Jo Luck, who's headed the organization as president and CEO since 1992, will step away from the CEO role to be president and begin work on a book about Heifer.

Retired Little Rock banker Charles Stewart will serve as interim CEO. A search committe will find a permanent successor.

NEWS RELEASE

Heifer International announced today that Jo Luck, president and chief executive officer, is beginning a new role, as president, stepping away from her position as chief executive to write a book about her experiences with the global hunger and poverty organization
 
“Under Jo Luck’s leadership, Heifer International has grown into one of the world’s most prominent hunger and poverty partners,” said Heifer International Board Chair Doug Smith. “But we are very excited by this new opportunity and role, where she will mirror Heifer’s work, Passing on the Gifts of her knowledge and wisdom through a book about her two-decade journey that has taken her around the globe.”
 
At the same time, Smith announced the board had asked former Heifer board chair and retired Little Rock Regions Bank executive Charles O. Stewart to serve as interim CEO.
 
“No one should have to follow Jo Luck,” said Smith. “She has been inspiring and motivating staff, volunteers, supporters and beneficiaries of Heifer International since 1989, but Charles is the right person to build upon her strong foundation.”
 
Smith said he and the board were very pleased that Stewart agreed to help lead the organization during this transition.
 
“Charles Stewart is a longtime friend of Heifer and former board member. He brings a deep understanding of Heifer’s history and its work to end poverty and hunger to the position and personal experience with helping people pull themselves out of both,” said Smith.
 
The transition began Jan. 1, 2010, and the board will appoint a search committee to help identify and recruit a permanent successor president and CEO.
 
“As Heifer International’s president and CEO, I have had the great honor and privilege of being actively involved in—and humbled by—improving the lives of families around the world,” said Jo Luck. “Now it is time to share my experiences, adventures and thoughts with a wider audience.
 
“As I write intimately about Heifer International, our friends and the incredible families we serve, I hope to spread our mission and empower people to believe that they too can help cultivate a better world. While I will miss serving Heifer International in an executive capacity, I look forward to my new role and all that will unfold as we turn this page in Heifer’s history.
 
“I know that Heifer is well-equipped to select a new leader who will continue the journey and lead us to even greater impact,” she said. 
 
Stewart said he was looking forward to serving Heifer in a greater role, but acknowledged the big shoes he is stepping into.
 
“I am excited about the chance to work with Steve Denne, Heifer’s chief operating officer, with program directors, managers, staff and our project partner families around the world,” said Stewart. “I am honored to have been asked to carry on the great work that Jo Luck has provided over the years. I am humbled to be of service in this important time of transition.”
 
Jo Luck joined Heifer International in 1989 as director of International Programs, and in 1992 was named president and chief executive officer of the organization. That same year she became president of the Heifer International Foundation, serving in that role until 2001.
 
Prior to joining Heifer, she was then-Gov. Bill Clinton’s first cabinet appointee in 1979 when he named her executive director of the Arkansas Department of Parks and Tourism. She served in that post for more than a decade.
 
She also served as the first executive director of Arkansas Advocates for Children and Families, an organization modeled after the Children’s Defense Fund in Washington, D.C., attended the John F. Kennedy School of Government at Harvard University and served on the executive committee of the Alumni Advisory Board. In 1999, she attended Harvard Business School’s Executive Education Session on Governing for Nonprofit Excellence.
Stewart, a native of Sweet Home, Ark., recently retired as executive vice president and business development executive for the public funds, institutional and not-for-profit relations (PIN) business segments for Regions Financial Corp. He formerly served as Western regional manager of community affairs for Regions Financial Corp.
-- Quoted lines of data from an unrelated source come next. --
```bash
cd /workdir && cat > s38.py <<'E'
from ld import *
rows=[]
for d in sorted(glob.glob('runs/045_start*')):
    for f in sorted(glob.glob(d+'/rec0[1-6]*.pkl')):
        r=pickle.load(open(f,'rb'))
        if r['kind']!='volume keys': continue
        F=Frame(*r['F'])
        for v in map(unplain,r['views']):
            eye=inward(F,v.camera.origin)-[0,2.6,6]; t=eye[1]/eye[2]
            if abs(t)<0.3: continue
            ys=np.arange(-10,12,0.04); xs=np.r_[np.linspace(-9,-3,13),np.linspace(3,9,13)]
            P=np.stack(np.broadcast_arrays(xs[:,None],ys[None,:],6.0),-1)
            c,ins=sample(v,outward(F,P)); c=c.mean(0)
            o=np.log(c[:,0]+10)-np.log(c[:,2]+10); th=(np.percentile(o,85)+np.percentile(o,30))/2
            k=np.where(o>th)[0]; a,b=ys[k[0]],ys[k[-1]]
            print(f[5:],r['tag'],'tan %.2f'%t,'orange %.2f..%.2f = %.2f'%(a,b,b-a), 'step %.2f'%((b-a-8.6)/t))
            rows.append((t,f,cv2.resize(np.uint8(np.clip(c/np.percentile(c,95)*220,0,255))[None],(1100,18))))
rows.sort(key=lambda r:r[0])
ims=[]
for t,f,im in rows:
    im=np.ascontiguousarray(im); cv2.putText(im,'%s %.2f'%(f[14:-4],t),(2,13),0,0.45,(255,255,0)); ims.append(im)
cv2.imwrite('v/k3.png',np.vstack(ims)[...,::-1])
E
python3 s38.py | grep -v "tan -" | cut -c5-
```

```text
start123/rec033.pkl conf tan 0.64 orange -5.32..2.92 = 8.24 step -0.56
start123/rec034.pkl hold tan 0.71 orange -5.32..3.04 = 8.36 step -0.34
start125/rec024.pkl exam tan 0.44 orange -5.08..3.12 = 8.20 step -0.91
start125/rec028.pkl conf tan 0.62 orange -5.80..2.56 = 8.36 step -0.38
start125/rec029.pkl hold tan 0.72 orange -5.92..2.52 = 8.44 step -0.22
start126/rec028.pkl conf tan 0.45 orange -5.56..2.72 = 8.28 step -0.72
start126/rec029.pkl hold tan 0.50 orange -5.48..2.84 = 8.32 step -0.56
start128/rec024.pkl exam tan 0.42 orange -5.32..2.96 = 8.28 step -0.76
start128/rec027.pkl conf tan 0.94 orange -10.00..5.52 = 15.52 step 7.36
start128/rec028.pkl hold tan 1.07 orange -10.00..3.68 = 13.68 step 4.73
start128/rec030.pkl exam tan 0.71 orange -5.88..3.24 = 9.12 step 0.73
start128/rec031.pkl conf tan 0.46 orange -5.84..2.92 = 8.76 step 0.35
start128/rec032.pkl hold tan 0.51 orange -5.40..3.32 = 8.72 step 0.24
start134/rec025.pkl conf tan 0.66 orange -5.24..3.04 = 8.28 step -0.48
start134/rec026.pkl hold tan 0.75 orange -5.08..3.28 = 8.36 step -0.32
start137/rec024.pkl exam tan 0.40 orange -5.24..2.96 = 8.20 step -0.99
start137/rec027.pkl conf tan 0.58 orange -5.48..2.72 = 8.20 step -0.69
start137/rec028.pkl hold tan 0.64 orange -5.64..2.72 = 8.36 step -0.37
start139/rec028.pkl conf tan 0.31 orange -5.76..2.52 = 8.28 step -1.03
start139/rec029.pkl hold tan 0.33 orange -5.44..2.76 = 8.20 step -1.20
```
He is a former board member of Heifer International and has served terms as the organization’s vice chair and chair. He has made several international trips on behalf of Heifer, leading study tours, representing the board in global discussions or as a member of a smaller board delegation inspecting Heifer’s programs.

At Regions, Stewart directed community development and community investment activities in the bank’s eight-state region. He worked to enhance community development and rural development projects, innovative small business loans, loans to minority and women-owned businesses and neighborhood commercial development.
 
Stewart is a founding board member and chair of the Little Rock Preparatory Academy, an open enrollment public charter school, and co-founder and chair of the Arkansas Black Hall of Fame and the Arkansas Black Hall of Fame Foundation Inc.
 
He has served on many state and federal boards, including the Arkansas State Police Commission, Federal Small Business Advisory Council, Arkansas Interest on Lawyer’s Trust Accounts (IOLTA) Foundation, Arkansas Repertory Theater and an advisory board of the National Institutes of Health in Washington, D.C. He also serves on boards for Philander Smith College, the National Conference for Community and Justice (NCCJ), the Governor's Blue Ribbon Committee on Higher Education.
 
Stewart was the first African American appointed to the board of the Arkansas Industrial Development Commission, where he served as chair of the marketing committee overseeing the commission’s Brussels, Taipei and Tokyo offices. A graduate of the University of Arkansas at Little Rock, he also graduated from the Louisiana State University Graduate School of Banking in Baton Rouge, Louisiana. He holds an honorary Doctorate of Humane Letters from Philander Smith College and is an Honorary Chief of a Maasai Tribe in Tanzania. 
 
Stewart was the first recipient of the University of Arkansas at Little Rock President’s Award and an inductee into the UALR Hall of Honors. He has been recognized by the NCCJ with a National Humanitarian Award and is the recipient of the Empowerment Award bestowed by Africa Women’s Health Project International. The son of the Rev. Frank J. and Ola F. Stewart, he is the father of two, Sherri and Christopher.
 
“Jo Luck’s energy, commitment and dedication are an example to us all,” said Smith. “We are fortunate to continue to be able to count on her contributions, and we will benefit—as will all who work with Heifer International—by her working closely with Charles and with Steve (Denne) during this transition.”
 
“I am appreciative, but also humbled to be commissioned by the board to serve in this very special role,” said Jo Luck. “Writing a book is a daunting task, but then there are so many amazing stories to share that I am eager to begin.  My hope is that my contributions will continue to benefit Heifer and the families with whom we work.”